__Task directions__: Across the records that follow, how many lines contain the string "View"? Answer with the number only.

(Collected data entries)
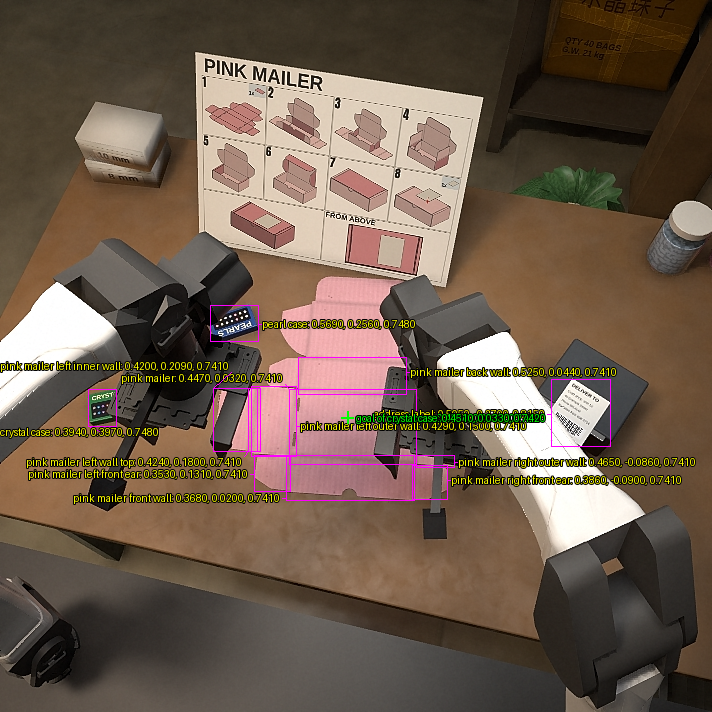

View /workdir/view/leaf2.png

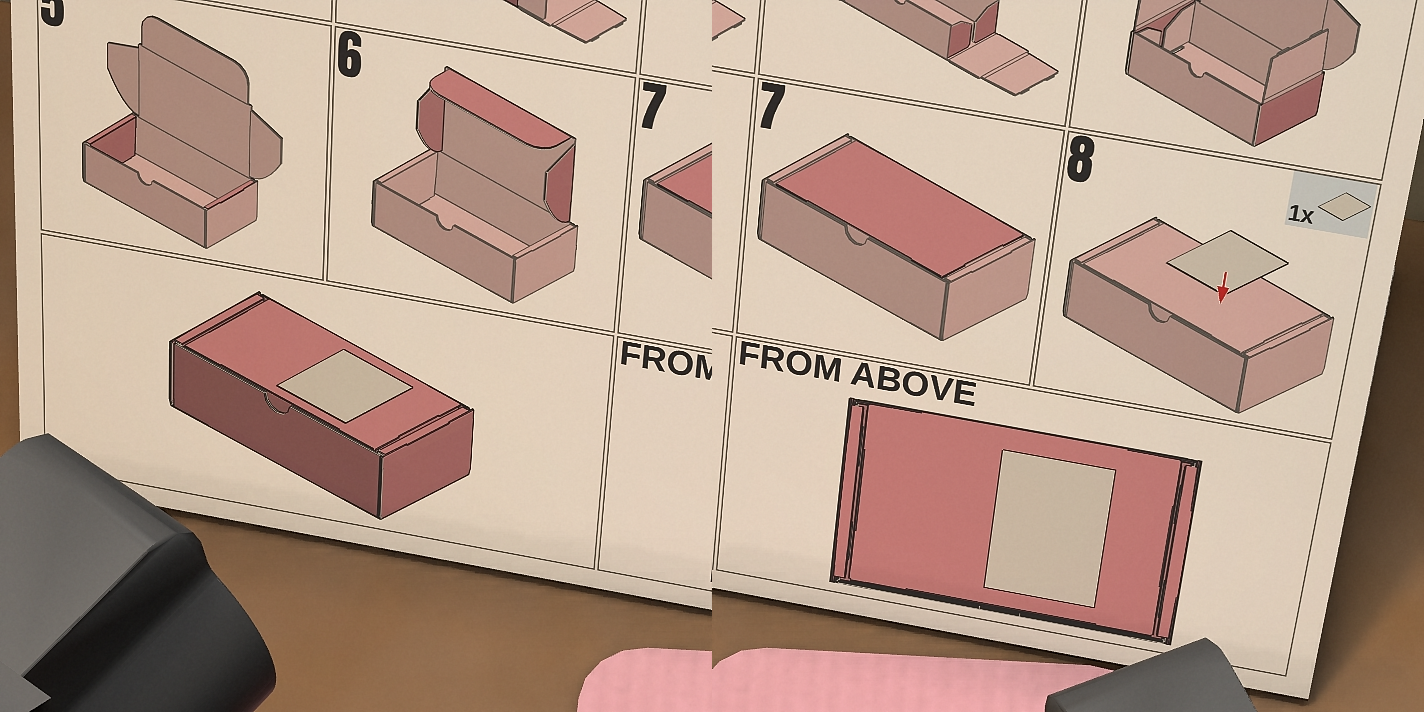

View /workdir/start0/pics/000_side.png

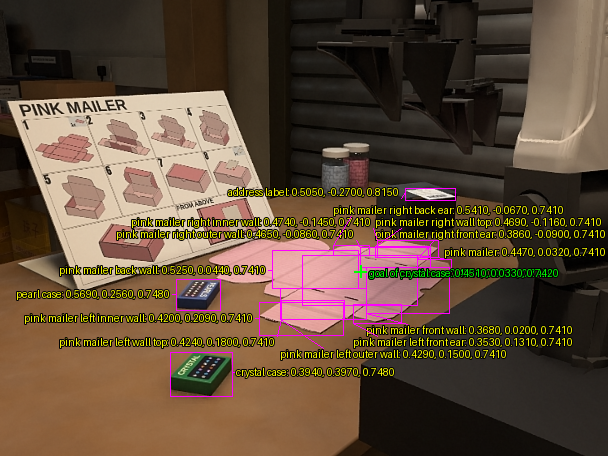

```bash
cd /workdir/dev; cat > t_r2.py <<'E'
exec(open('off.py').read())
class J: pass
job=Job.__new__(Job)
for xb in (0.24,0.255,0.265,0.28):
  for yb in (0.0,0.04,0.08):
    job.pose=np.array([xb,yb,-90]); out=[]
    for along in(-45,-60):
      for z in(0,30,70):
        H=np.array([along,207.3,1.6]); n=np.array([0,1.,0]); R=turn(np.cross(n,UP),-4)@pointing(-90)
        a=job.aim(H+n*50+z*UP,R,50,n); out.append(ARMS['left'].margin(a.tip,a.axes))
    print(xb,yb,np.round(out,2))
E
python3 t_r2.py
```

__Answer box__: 2